Liquidity and Surrender Schedule
You can withdraw 10% of purchase payments free of charge in the first contract year, and 10% of the prior anniversary's contract value free every year after that, for the full 7-year surrender period. Withdrawals above that amount trigger the surrender charge schedule below — a clean straight-line 10/9/8/7/6/5/4 that steps down by one point each year, with no MVA added on top. Additional charge-free access exists for required minimum distributions, a terminal illness diagnosis, and extended nursing-home or skilled-care confinement, though several of these carveouts aren't available in California and some aren't available in Massachusetts. Treat this as money you're committing for seven years; the free-withdrawal allowance is a release valve, not a substitute for real liquidity.
| Contract Year | Surrender Charge |
|---|---|
| 1 | 10% |
| 2 | 9% |
| 3 | 8% |
| 4 | 7% |
| 5 | 6% |
| 6 | 5% |
| 7 | 4% |
Fees and Tradeoffs
There's no annual contract fee, mortality and expense charge, product fee, or administration charge on the base contract — a real point in its favor. The only optional cost is the Interest Enhanced Death Benefit rider, priced at 0.40% of the Death Benefit Base annually, and it's opt-in only; skip it and the contract costs you nothing beyond the opportunity cost embedded in the caps and participation rates. The real tradeoff isn't a fee line item — it's that this product doesn't offer an income rider at all, so if guaranteed lifetime income turns out to matter to you later, you'd need a different contract or a rider-equipped Pacific Life product instead.
Product snapshot
| Feature | Details |
|---|---|
| Product Type | Fixed Indexed Annuity |
| Surrender Period | 7 years |
| Issue Ages | 0-80 (maximum issue age 79 in Indiana) |
| Minimum Premium | $25,000 |
| Indices | S&P 500, MSCI EAFE, BlackRock iBLD Endura VC 5.5 ER Index |
| Crediting Methods | Fixed Account, 1-Year Point-to-Point with Cap, 1-Year Participation Rate, 1-Year Enhanced Participation Rate, 1-Year Performance-Triggered, 1-Year Point-to-Point with Spread |
| Free Withdrawal | 10% of purchase payments in contract year 1; 10% of prior contract anniversary's contract value annually thereafter, penalty- and MVA-free, throughout the withdrawal charge period. |
| MGSV | 87.5% of purchase payments (90% in New Jersey), minus prior withdrawals, accumulated at a fixed interest rate (1%-3%) set at contract issue and guaranteed for the life of the contract. |
| Death Benefit | Standard (no additional cost): greater of contract value or Guaranteed Minimum Surrender Value, paid to beneficiary upon death of first owner or last annuitant, with pro rata index-linked interest credited through the notice date.

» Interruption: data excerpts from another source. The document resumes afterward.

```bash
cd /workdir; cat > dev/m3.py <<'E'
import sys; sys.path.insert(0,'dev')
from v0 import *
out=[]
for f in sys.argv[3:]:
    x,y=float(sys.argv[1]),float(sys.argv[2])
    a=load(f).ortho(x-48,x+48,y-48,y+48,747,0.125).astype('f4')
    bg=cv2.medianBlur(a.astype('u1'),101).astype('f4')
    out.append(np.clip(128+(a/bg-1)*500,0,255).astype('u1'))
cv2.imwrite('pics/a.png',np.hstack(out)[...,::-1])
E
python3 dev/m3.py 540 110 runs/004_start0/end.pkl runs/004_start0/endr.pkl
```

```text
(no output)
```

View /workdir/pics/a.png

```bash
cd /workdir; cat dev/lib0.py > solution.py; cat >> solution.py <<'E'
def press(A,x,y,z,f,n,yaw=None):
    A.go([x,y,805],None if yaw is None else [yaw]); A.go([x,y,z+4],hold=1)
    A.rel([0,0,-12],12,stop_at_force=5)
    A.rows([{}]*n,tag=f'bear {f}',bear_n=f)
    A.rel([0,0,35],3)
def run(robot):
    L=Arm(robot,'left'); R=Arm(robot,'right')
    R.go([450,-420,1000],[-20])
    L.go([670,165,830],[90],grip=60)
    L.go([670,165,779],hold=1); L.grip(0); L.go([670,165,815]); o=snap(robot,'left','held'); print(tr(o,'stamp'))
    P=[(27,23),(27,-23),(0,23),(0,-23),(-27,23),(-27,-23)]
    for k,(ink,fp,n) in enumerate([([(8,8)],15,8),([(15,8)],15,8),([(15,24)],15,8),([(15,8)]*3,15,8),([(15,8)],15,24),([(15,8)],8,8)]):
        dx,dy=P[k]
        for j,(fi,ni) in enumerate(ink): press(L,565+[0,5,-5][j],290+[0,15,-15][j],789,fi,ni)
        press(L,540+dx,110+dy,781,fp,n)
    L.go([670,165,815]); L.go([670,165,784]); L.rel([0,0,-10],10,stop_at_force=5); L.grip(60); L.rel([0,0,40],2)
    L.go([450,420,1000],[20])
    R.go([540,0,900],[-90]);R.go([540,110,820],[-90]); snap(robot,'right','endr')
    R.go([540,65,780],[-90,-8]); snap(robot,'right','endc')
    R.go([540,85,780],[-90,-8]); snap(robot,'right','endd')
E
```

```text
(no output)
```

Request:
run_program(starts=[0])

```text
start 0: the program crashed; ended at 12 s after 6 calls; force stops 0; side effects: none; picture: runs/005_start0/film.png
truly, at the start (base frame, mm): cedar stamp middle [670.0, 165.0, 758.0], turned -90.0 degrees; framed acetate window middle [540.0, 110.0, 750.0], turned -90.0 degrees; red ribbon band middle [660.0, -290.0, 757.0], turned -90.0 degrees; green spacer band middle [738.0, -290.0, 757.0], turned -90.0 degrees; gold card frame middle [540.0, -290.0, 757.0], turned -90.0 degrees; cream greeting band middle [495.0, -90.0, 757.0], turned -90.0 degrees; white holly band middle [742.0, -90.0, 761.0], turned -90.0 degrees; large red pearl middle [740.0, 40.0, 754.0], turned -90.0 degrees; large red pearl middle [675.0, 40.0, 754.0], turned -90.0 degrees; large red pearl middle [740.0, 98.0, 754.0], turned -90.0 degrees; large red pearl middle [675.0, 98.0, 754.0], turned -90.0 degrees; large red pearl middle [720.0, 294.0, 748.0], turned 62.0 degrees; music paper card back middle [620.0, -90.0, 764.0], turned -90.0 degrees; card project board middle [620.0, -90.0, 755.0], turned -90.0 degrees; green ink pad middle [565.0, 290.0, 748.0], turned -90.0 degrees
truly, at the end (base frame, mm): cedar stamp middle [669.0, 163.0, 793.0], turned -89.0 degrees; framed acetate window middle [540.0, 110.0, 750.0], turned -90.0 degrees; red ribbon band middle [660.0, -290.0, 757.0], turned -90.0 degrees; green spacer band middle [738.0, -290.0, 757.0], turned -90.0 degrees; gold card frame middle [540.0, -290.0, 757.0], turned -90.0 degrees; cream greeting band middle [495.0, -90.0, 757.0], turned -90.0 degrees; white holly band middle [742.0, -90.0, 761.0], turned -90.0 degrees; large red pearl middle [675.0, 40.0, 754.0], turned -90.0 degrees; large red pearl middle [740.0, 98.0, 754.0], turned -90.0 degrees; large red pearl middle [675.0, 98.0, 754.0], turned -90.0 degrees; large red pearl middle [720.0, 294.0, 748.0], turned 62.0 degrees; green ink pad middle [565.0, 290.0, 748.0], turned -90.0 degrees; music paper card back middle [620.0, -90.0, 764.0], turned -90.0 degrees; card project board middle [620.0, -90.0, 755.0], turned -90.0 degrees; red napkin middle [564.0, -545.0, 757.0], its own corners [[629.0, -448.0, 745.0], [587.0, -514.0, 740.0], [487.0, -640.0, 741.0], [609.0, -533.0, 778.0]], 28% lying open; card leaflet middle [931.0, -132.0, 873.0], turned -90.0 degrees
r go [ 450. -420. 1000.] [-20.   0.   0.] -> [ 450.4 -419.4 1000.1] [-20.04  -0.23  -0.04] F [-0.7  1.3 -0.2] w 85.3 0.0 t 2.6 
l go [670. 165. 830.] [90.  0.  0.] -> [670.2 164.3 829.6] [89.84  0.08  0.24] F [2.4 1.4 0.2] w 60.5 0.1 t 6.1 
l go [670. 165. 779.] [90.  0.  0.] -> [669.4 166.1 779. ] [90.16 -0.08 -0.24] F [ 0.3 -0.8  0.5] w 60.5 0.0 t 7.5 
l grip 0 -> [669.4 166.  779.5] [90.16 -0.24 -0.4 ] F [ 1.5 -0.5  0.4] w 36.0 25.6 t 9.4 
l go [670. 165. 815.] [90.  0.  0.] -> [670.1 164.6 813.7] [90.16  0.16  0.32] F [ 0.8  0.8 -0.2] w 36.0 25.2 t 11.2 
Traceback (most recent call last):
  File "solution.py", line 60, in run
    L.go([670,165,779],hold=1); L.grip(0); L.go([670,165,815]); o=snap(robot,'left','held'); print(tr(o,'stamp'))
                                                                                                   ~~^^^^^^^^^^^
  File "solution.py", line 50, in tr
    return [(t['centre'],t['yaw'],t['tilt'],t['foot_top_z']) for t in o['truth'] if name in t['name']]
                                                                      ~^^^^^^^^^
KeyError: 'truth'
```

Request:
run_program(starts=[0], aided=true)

Optional Interest Enhanced Death Benefit rider: beneficiary receives the greater of the standard death benefit or an Interest Enhanced Death Benefit Base that grows annually by the interest credited to the contract plus 2%, for 20 years or to age 85 (whichever is earlier); cannot be elected together with a GLWB (not offered on this product); must be elected at issue or within 60 days and cannot be terminated once elected. |
| Income Rider | Not available |
| Premium Bonus | None |
| Availability | Approved for sale only in MN, MO, PA, UT, and WA (the non-MVA states), per Wink data current 3/1/2026. Not available in New York; Oregon closed to new sales effective 10/17/2022. |
Carrier snapshot
Legal Entity: Pacific Life Insurance Company
A.M. Best Rating: A+
Final take
If you live in Minnesota, Missouri, Pennsylvania, Utah, or Washington and you want an accumulation-focused FIA with no base fee, no MVA, and a genuinely deep crediting menu, this is a reasonable contract from a strong carrier — I'd put it in the "good, not exceptional" tier, mainly because the current rates aren't chart-topping and there's no income rider to fall back on if your plans change. If you don't live in one of those five states, this specific review is somewhat academic: you'll be shopping the MVA version of Pacific Index Dimensions 7-Year instead, which carries a different surrender schedule and does layer in an MVA. Either way, get a current rate sheet before you commit — the numbers here are a March 2026 snapshot, not a promise.